Beef Stew with Vegetables Recipe
- 1 tablespoon all-purpose flour
- 1/4 teaspoon salt
- 1/8 teaspoon pepper
- 1/2 pound beef stew meat, cut into 3/4 inch cubes
- 1 tablespoon vegetable oil
- 1/3 cup chopped onion
- 1 garlic clove, minced
- 1-1/4 cups beef broth
- 1/3 cup white wine or additional beef broth
- 1 medium potato, cut into large chunks
- 2 medium carrots, cut into chunks
- 1/4 pound fresh mushrooms, halved
- 1 bay leaf
- 4-1/2 teaspoons quick-cooking tapioca
- 1/2 teaspoon dried thyme
- 1. In a large resealable plastic bag, combine the flour, salt and pepper; add beef and shake to coat. In a large saucepan, brown beef in oil. Add onion and garlic; cook and stir 2 minutes longer. Stir in broth and wine or additional broth, scraping brown bits from pan. Transfer to a greased 5-cup baking dish. Stir in potato, carrots, mushrooms, bay leaf, tapioca and thyme.

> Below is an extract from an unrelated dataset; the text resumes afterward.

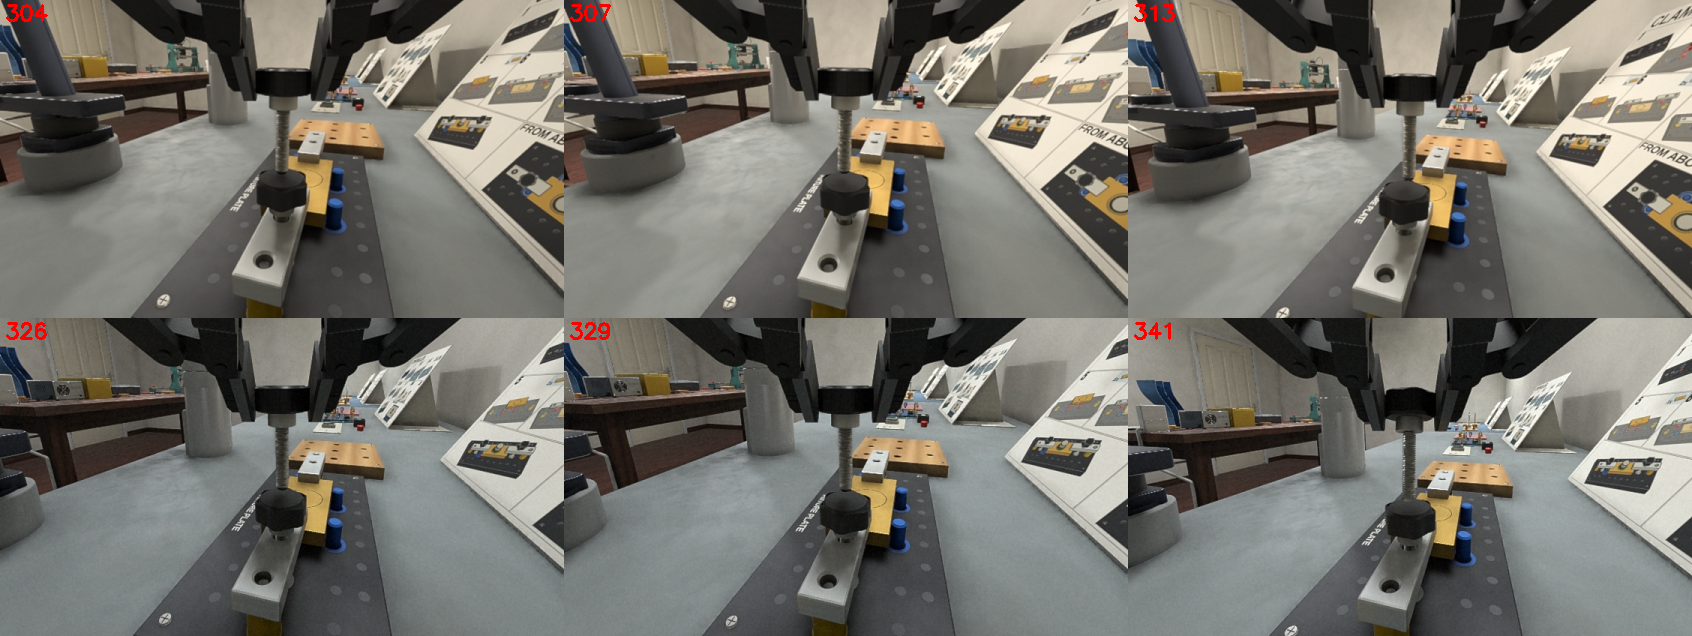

Let stand for 15 minutes. Cover and bake at 350° for 1 hour. Uncover; bake 1 to 1-1/2 hours longer until meat and vegetables are tender, stirring every 30 minutes. Discard bay leaf. Yield: 2 servings.
1 serving (1 cup) equals 445 calories, 16 g fat (4 g saturated fat), 70 mg cholesterol, 887 mg sodium, 42 g carbohydrate, 5 g fiber, 28 g protein.
Full-Bodied White Wine
Enjoy this recipe with a full-bodied white wine such as Chardonnay or Viognier.